Two propositions are still being considered by the Ministry of Law. These propositions are: Requirement That Arbitrator(s) Decide on Jurisdiction at the Preliminary Stage if Requested by All Parties (“first proposition”); and Provision for Parties to Opt-In to an Appellate Procedure on Questions of Law (“second proposition”).

Currently, Section 10(2) of the IAA which regulates power of the arbitral tribunal’s power to rule on jurisdictional issues on the basis of parties’ requests  appears to be underestimated. The first proposition seeks to amend this section to give due regard to parties’ requests for the arbitral tribunal to decide on jurisdictional issues at  preliminary stage of the arbitral proceedings. This proposition has the potential to encourage party autonomy and rapidly resolve jurisdictional issues. At the same time, it also encourages time and cost efficiencies of the arbitral proceedings. On the other hand, a downfall attached to this proposition is that it prioritizes party autonomy over the arbitral tribunal’s discretion over case management and sometimes the tribunal are in better position to determine the timing of such proceeding rather than the parties.
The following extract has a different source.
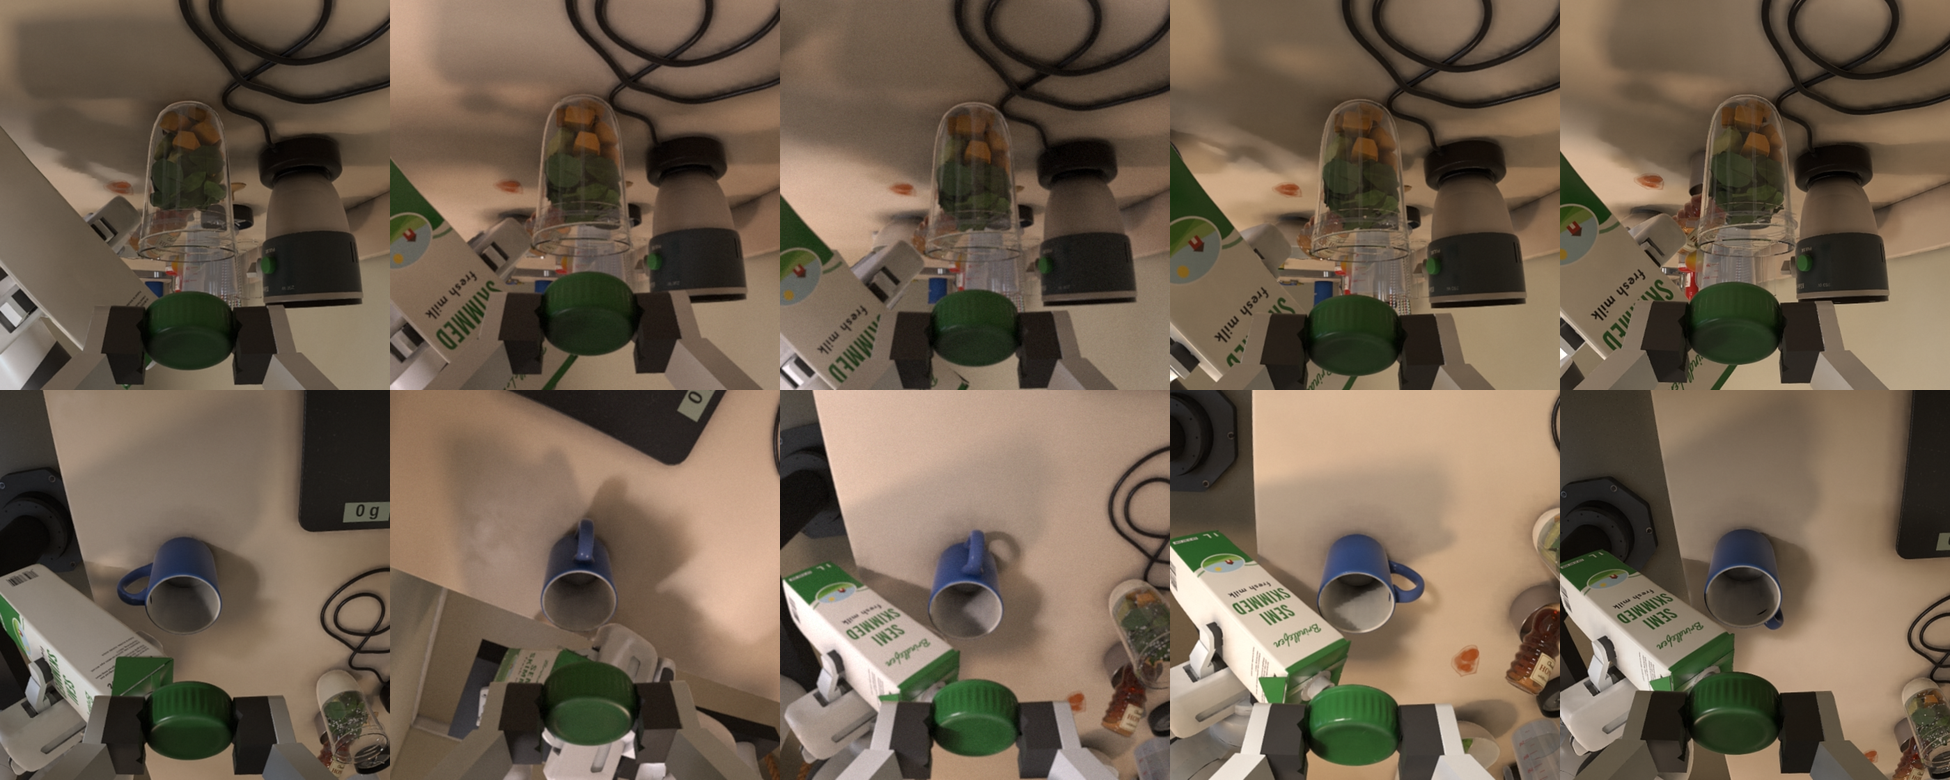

The second proposition seeks to permit parties to approach the appellate body in Singapore, i.e. Singapore High Court, to decide on questions of law that arises out of the final award. The proposition states the requirement of leave of court, which under Section 24A, would only be granted if there is a question of “general public importance and the decision of the arbitral tribunal is at least open to serious doubt,” or if the decision is “obviously wrong.” The latter is limited to truly egregious errors and described as ‘a major intellectual aberration’ by Justice Akenhead. Similarly, other arbitration laws such as the English Arbitration Act 1996 and the New Zealand Arbitration Act also provide for a limited right of appeal on a point of law arising out of an arbitral award. It is worth noting that a few arbitral institutions such as the AAA and the ICDR also adopted new appellate rules in 2013 which allow appeal in matters relating to errors of law and clearly erroneous fact. The bright side of the second proposition is that it reduces the risk of mistakes in the application of law. Parties with preference for minimum curial intervention would welcome this proposition as this limits the ground for annulling an award. However, to some extent, the proposition might erode the quick and efficient resolution of the disputes in arbitration. Though the consequences are limited as the parties are required to opt-in to the appellate procedure.

 

Conclusion

This amendment by the Ministry of Law reflects the fast pace of innovation, and shows Singapore’s adaptability in an increasingly competitive arbitration world. It further demonstrates Singapore’s capacity to enhance the framework of arbitration and reiterates the Singapore’s intention to strengthen the efficiency of arbitrations seated in Singapore with the likely consequence that it will remain the leading arbitral seat in the region.